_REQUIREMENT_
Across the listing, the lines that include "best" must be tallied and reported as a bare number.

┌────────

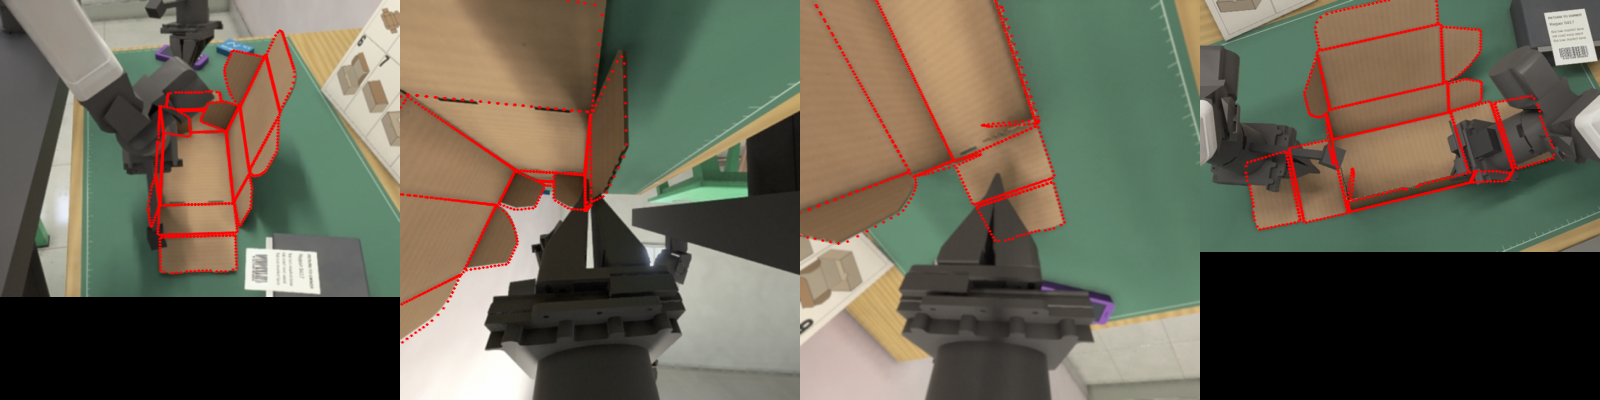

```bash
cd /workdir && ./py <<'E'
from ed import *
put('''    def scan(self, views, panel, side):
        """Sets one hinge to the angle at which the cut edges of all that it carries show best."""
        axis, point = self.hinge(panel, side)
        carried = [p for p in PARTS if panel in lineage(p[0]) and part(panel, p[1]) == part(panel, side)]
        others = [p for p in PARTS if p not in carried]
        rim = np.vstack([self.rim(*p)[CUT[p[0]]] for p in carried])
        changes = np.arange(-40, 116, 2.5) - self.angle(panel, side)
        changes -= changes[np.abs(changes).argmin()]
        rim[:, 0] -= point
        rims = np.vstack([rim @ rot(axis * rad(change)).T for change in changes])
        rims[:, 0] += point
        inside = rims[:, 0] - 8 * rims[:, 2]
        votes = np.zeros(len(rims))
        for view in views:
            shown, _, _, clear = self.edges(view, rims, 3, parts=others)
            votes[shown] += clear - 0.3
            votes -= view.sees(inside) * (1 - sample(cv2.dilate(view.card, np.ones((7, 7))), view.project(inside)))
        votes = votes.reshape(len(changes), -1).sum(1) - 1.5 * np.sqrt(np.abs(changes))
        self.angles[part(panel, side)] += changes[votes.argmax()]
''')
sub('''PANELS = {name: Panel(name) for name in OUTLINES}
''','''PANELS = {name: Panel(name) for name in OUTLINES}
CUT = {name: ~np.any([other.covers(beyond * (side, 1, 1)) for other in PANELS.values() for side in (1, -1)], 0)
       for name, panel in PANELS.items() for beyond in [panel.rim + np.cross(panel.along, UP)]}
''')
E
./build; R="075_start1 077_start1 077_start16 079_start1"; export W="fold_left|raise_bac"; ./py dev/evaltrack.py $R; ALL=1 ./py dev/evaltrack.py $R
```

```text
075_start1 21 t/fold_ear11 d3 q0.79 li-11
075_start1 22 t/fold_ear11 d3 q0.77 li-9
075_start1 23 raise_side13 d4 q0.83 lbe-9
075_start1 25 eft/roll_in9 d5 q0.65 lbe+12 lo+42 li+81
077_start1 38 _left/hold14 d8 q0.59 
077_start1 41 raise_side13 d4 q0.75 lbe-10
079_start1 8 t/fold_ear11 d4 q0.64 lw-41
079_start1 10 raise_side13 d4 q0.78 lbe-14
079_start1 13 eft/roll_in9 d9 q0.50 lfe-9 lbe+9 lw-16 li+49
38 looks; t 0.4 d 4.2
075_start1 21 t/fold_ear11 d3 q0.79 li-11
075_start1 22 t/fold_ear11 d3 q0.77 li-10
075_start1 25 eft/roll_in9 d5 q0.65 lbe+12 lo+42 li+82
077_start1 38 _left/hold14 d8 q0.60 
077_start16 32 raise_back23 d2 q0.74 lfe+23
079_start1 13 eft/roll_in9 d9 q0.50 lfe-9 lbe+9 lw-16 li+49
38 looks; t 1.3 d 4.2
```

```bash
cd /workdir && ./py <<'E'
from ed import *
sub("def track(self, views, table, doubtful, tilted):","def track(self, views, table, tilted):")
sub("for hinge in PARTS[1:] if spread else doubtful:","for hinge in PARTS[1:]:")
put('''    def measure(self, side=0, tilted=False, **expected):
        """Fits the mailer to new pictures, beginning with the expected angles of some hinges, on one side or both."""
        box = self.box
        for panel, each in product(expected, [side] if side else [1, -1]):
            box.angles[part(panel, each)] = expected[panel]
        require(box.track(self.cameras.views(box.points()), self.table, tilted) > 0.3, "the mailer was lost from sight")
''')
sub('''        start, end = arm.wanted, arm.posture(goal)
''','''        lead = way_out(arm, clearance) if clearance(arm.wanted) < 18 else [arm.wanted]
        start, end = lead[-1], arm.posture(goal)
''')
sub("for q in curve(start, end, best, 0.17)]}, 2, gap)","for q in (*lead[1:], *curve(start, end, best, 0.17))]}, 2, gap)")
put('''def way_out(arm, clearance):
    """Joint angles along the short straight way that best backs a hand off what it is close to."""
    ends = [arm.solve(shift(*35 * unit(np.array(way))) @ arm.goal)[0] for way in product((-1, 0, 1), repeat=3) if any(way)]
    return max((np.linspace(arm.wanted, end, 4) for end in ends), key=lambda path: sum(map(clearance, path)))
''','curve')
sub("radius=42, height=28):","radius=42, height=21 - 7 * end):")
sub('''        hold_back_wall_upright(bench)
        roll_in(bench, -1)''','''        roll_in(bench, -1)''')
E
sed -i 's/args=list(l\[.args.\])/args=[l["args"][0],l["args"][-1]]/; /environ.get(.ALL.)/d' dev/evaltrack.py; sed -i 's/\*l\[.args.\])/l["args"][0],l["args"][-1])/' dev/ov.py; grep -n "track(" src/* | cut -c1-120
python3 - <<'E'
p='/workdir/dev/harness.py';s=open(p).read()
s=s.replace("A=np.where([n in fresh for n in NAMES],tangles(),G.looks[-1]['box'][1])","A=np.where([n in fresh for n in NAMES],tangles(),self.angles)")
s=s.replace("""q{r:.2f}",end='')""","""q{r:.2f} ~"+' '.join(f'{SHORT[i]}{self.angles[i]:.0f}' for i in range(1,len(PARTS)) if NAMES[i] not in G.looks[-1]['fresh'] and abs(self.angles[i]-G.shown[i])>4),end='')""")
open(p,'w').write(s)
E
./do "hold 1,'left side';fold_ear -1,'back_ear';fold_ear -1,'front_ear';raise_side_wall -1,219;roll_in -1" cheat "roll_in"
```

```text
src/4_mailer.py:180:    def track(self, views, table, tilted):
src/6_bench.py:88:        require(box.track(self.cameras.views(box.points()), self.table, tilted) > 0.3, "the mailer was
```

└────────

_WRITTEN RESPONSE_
3